Ritornano, più graffianti che mai, i Garbage, al secolo Butch Vig, Steve Marker, Duke Erikson, Shirley Manson, con il settimo album in studio No Gods No Masters, uscito l’11 giugno su Stunvolume/Infectious Music, interrompendo un digiuno che risale al 2016, se si eccettua la ripubblicazione di Version 2.0 per il ventennio del disco.
Il primo singolo, The Men Who Rule The World, critica feroce all’ascesa del capitalismo, al razzismo, al sessismo e alla misoginia, è un brano di protesta e soprattutto un biglietto da visita, una chiara dichiarazione di intenti di una band che crede ancora, bontà loro, nel potere del dissenso. Ha per l’occasione un video roboante, diretto dal regista, animatore e pittore cileno Javi. MiAmor, ed è un po’, insieme a Waiting for God, la chiave dell’ispirazione “sociale” dell’intero disco.
“Questo è il nostro settimo album, e il suo contenuto è stato altamente influenzato dalla numerologia: le sette virtù, i sette dolori e i sette peccati capitali”, dice la frontwoman dei Garbage Shirley. “È il nostro tentativo di trovare un senso al mondo caotico in cui viviamo. È l’album che sentivamo di dover incidere in questo momento”.
L’album è nato nel 2018 dalla collaborazione di lunga data con Billy Brush, inciso all’inizio nel deserto a Palm Springs e poi lavorato singolarmente dai quattro fino a ritornare a Los Angeles per chiudere insieme il nuovo disco. Come tutte le band storiche, anche i Garbage cedono alla tentazione dell’edizione deluxe, che include delle cover di brani classici, tra cui Starman di David Bowie e Because The Night, di Patti Smith e Bruce Springsteen, realizzata insieme alla band punk rock americana Screaming Females.
Fatto più interessante, la versione deluxe contiene inoltre alcuni brani rari dei Garbage come No Horses, On Fire, Time Will Destroy Everything, Girls Talk, The Chemicals e Destroying Angels, configurandosi quindi come un vero e proprio disco di b-side.
Incuranti delle limitazioni Covid, che almeno in Italia hanno visto un nuovo rinvio di un anno di tutti i concerti programmati per questa estate, i Garbage andranno in tour in Inghilterra a breve con la loro ispiratrice e musa Blondie, per alcune tappe tra agosto e novembre che si presentano come interessantissime dato il connubio intrigante e inedito.

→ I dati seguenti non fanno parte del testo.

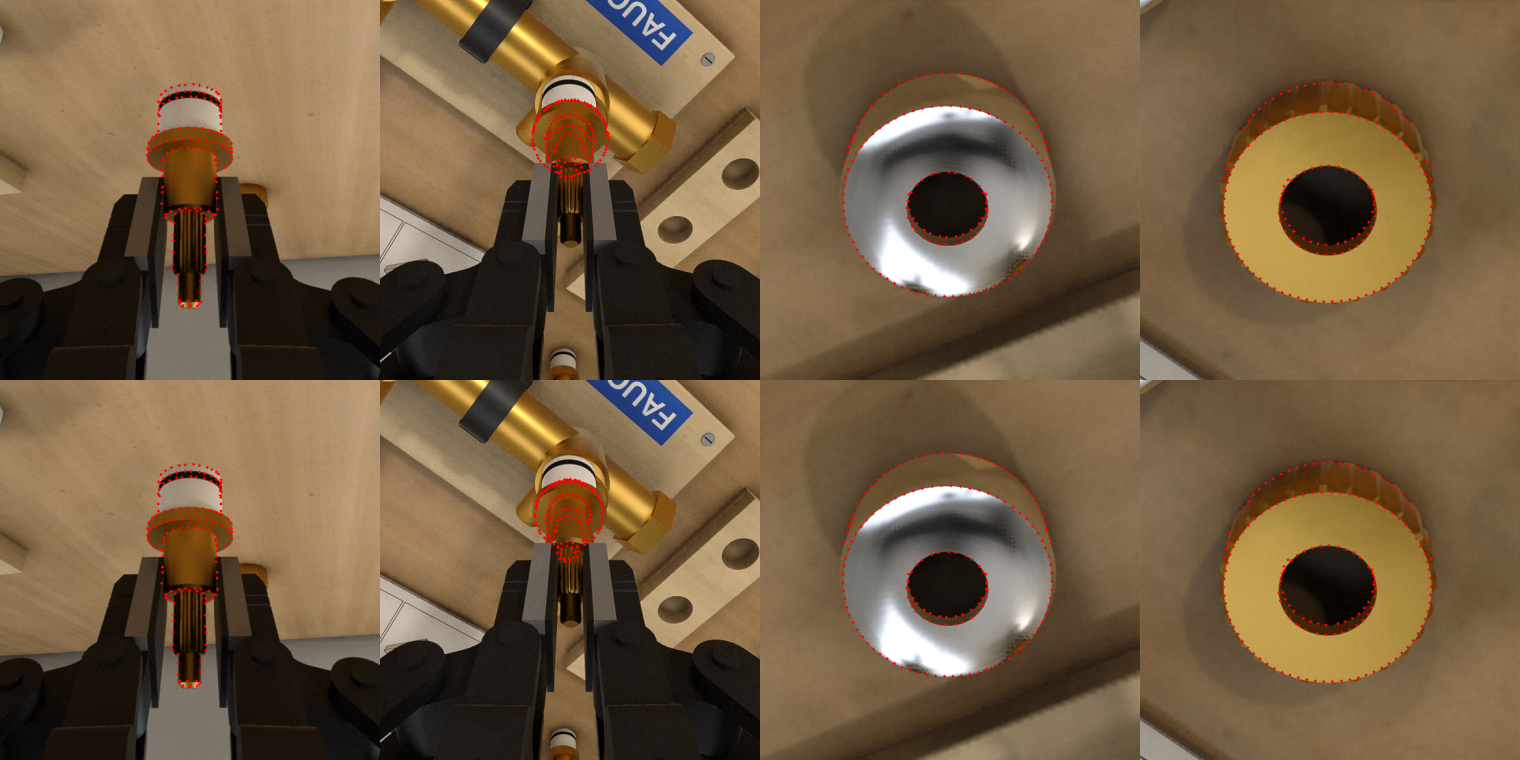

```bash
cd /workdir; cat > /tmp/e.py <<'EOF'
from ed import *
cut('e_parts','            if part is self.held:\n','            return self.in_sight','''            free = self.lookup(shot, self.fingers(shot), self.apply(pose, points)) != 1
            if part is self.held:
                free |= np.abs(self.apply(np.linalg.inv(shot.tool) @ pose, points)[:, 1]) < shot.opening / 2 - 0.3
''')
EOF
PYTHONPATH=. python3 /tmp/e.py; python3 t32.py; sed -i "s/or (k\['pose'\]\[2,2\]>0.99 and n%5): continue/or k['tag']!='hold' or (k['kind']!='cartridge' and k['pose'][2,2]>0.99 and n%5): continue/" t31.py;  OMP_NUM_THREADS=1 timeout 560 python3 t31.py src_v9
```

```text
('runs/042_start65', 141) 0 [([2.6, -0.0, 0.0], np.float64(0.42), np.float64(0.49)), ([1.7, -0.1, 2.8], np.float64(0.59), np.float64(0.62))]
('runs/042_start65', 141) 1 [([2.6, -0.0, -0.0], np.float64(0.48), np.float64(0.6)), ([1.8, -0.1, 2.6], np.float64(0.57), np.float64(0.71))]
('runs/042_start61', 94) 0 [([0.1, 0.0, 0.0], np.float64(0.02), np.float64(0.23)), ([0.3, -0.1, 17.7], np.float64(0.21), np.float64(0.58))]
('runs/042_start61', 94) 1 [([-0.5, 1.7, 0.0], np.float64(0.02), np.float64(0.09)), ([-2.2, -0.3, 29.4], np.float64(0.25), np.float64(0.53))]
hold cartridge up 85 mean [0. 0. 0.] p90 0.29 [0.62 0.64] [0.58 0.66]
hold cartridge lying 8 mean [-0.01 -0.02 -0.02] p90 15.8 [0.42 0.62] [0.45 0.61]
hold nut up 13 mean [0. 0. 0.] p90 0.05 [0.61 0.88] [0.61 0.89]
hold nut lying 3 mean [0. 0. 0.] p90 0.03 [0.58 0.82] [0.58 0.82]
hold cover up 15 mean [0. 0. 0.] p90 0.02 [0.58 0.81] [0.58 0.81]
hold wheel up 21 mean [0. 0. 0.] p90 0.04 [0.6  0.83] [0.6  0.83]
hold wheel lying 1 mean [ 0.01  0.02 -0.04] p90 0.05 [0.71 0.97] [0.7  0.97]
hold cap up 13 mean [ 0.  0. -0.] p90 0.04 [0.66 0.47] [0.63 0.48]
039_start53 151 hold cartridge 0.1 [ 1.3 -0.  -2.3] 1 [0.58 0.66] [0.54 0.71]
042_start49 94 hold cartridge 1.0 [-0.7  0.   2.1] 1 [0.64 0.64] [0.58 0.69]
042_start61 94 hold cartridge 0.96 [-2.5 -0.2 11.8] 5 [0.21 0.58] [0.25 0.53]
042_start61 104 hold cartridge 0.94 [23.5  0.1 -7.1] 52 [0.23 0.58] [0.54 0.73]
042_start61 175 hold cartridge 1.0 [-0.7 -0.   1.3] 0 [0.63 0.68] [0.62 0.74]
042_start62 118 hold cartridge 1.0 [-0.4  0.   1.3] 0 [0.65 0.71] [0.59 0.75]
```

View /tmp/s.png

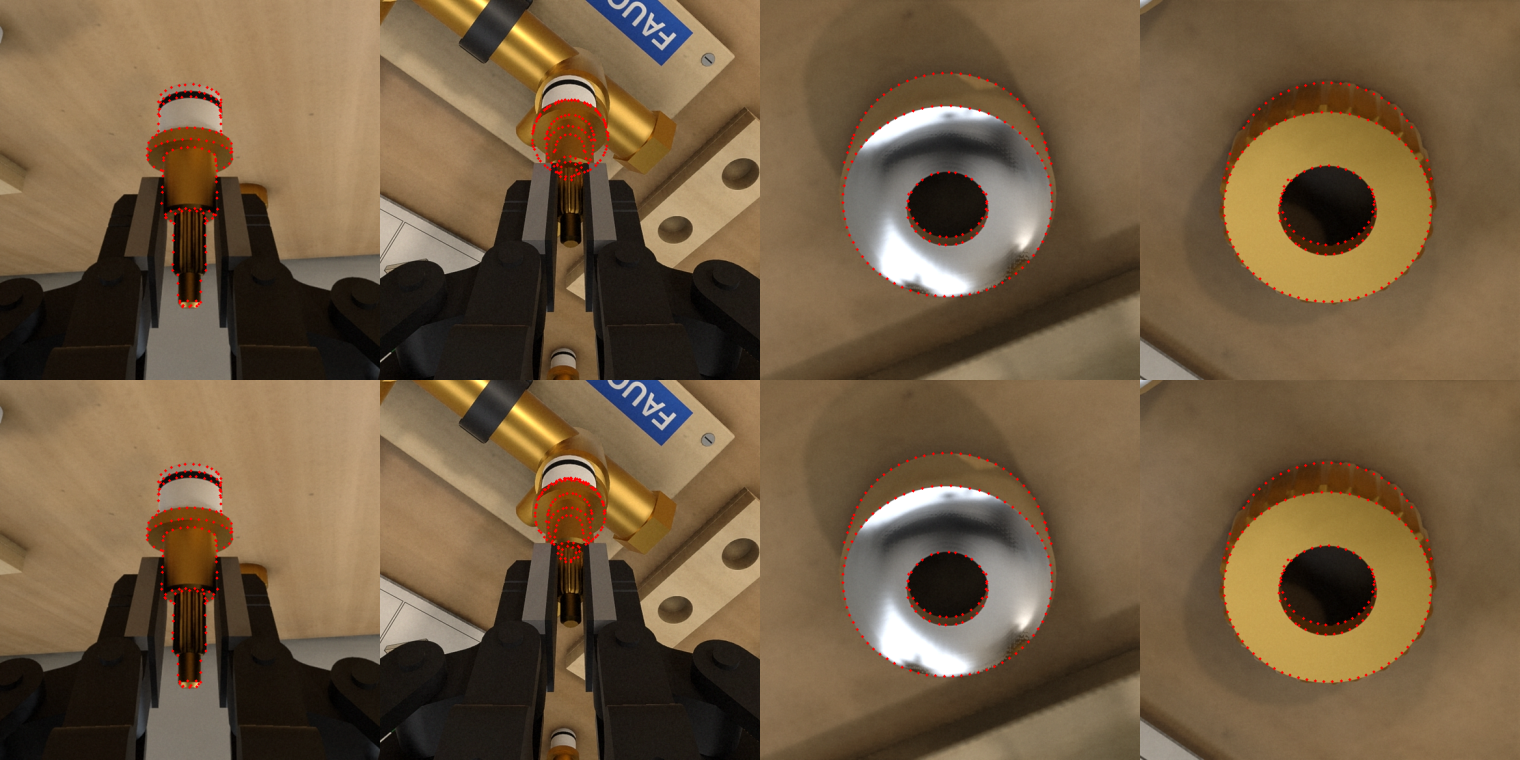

Aggressivi più che mai, i Garbage hanno scelto toni forti, nei testi, per quest’ultimo disco, accompagnandoli a un sound più dark e elettronico rispetto al consueto. Siamo ancora nel solco del pop-rock che li contraddistingue da venti anni, ma c’è nel disco il chiaro intento, riuscitissimo, di trovare anche una maturità testuale e sonora, una maggiore profondità e drammaticità, sia nei tsti che soprattutto nella musica.
“Hate the violator, destroy the violator,” dice Shirley nel primo singolo, riferendosi proprio a quegli uomini che governano il mondo che hanno violato le regole del buon senso e della morale e mostrando quanto sono incattiviti i quattro di Madison. E a ribadire il concetto interviene una canzone come GodHead, fortissima e aggressiva nello schierarsi contro la misoginia e la discriminazione di genere, con tinte testuali forti.
O ancora, ed è la più bella di tutte, una canzone come Waiting For God, che muove contro il bigottismo che nasconde dietro di sé violenza e razzismo.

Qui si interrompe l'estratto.